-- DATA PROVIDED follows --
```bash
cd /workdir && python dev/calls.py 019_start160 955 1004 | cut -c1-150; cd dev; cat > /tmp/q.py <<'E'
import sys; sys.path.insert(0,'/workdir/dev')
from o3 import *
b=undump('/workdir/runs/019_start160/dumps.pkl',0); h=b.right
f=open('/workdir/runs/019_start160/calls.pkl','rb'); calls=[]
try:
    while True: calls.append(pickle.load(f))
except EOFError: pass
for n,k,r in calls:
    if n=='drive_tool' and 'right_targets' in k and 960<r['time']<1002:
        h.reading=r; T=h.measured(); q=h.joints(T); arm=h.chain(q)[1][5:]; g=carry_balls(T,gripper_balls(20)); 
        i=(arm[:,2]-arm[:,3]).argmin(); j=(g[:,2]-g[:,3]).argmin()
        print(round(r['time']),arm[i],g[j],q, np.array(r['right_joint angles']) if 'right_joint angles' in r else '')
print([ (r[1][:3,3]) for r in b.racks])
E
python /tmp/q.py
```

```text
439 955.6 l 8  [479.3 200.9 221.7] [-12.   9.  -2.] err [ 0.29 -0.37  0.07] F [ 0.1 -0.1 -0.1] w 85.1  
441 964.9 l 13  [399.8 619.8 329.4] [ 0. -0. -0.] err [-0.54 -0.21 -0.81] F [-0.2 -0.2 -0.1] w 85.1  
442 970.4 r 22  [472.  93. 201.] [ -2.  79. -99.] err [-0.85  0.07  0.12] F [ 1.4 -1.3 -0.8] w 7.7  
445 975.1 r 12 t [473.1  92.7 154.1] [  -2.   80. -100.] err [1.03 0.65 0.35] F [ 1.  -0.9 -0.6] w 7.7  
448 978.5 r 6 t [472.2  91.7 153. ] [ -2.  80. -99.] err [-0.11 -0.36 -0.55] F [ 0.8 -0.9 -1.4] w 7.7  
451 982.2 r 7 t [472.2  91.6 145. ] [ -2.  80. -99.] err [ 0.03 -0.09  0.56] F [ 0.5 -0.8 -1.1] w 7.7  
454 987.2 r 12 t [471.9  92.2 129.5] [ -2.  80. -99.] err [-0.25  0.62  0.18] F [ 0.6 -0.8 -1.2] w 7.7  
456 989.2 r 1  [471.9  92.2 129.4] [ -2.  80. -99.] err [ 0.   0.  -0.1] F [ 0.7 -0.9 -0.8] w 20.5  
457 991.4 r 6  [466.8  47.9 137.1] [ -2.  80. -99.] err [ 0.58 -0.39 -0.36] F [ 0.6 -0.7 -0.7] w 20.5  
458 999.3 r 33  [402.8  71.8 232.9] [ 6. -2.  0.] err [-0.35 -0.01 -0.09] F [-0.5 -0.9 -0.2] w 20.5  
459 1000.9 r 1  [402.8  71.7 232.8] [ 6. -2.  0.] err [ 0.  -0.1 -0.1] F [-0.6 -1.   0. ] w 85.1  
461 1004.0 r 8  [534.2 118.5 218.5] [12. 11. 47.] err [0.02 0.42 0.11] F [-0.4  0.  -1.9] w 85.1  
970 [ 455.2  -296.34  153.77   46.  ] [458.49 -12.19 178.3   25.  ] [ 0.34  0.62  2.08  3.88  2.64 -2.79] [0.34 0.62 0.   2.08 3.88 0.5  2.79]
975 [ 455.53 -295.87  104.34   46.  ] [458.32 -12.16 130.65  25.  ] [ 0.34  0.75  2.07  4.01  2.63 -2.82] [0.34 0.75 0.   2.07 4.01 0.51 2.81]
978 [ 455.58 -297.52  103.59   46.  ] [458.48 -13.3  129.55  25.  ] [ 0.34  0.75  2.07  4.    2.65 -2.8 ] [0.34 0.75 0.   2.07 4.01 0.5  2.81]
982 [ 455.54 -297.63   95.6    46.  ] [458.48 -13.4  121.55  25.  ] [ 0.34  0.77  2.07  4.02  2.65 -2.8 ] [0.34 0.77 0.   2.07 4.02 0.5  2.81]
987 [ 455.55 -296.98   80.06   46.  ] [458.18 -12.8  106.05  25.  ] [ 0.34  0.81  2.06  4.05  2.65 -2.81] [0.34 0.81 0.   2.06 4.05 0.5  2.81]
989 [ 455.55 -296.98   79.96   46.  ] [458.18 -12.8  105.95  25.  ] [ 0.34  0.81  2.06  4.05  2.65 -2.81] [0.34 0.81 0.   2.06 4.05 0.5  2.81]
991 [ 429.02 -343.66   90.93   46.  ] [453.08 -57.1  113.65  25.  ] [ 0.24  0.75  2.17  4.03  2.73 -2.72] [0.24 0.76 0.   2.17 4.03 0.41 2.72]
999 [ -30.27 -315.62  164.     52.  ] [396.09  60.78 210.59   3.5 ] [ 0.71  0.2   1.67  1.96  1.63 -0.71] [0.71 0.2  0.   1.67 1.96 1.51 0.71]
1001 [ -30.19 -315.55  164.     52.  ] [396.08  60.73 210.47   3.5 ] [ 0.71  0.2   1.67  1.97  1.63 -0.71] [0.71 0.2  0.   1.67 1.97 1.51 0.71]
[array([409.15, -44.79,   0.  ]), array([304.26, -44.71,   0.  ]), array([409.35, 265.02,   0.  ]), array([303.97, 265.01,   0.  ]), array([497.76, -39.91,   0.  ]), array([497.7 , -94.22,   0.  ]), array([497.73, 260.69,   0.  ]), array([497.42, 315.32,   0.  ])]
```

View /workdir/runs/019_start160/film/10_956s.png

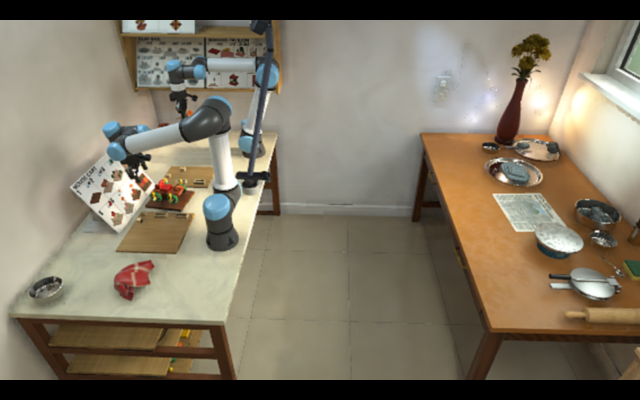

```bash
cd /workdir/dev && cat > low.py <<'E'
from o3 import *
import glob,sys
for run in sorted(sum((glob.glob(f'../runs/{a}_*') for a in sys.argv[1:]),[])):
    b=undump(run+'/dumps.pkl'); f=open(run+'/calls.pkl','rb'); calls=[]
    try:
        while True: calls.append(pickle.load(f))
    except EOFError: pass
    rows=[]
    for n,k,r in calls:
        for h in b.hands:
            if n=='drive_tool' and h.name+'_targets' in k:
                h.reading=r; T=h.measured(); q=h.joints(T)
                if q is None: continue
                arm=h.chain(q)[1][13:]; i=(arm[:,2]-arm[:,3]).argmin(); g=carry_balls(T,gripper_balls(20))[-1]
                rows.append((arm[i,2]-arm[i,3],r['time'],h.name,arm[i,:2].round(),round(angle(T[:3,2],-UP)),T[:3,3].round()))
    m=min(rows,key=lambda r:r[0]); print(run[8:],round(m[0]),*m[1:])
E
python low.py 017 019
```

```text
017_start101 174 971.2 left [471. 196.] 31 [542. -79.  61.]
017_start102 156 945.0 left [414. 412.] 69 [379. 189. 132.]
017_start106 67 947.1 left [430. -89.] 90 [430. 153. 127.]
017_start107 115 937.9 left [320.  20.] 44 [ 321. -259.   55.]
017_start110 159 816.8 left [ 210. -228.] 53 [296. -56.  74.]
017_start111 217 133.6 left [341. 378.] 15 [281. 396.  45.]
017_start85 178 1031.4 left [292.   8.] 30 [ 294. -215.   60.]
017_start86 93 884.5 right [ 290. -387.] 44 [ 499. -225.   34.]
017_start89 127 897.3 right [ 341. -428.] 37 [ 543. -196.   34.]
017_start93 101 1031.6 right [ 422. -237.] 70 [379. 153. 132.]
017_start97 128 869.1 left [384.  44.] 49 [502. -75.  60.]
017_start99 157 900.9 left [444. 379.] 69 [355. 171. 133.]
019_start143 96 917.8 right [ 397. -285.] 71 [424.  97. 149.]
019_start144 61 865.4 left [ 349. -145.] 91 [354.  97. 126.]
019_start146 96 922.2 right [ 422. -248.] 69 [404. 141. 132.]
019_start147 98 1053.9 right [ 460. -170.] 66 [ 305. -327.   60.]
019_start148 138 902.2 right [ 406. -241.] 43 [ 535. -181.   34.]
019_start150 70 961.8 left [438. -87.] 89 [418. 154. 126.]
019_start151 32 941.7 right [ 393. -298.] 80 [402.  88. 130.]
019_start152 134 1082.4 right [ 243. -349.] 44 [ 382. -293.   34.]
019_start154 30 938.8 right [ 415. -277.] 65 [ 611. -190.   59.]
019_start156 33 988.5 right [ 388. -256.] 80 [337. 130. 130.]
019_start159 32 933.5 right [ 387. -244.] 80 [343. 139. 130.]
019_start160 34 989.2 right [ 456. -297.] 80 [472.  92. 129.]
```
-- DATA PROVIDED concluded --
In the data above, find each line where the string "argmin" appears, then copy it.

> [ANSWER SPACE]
        i=(arm[:,2]-arm[:,3]).argmin(); j=(g[:,2]-g[:,3]).argmin()
                arm=h.chain(q)[1][13:]; i=(arm[:,2]-arm[:,3]).argmin(); g=carry_balls(T,gripper_balls(20))[-1]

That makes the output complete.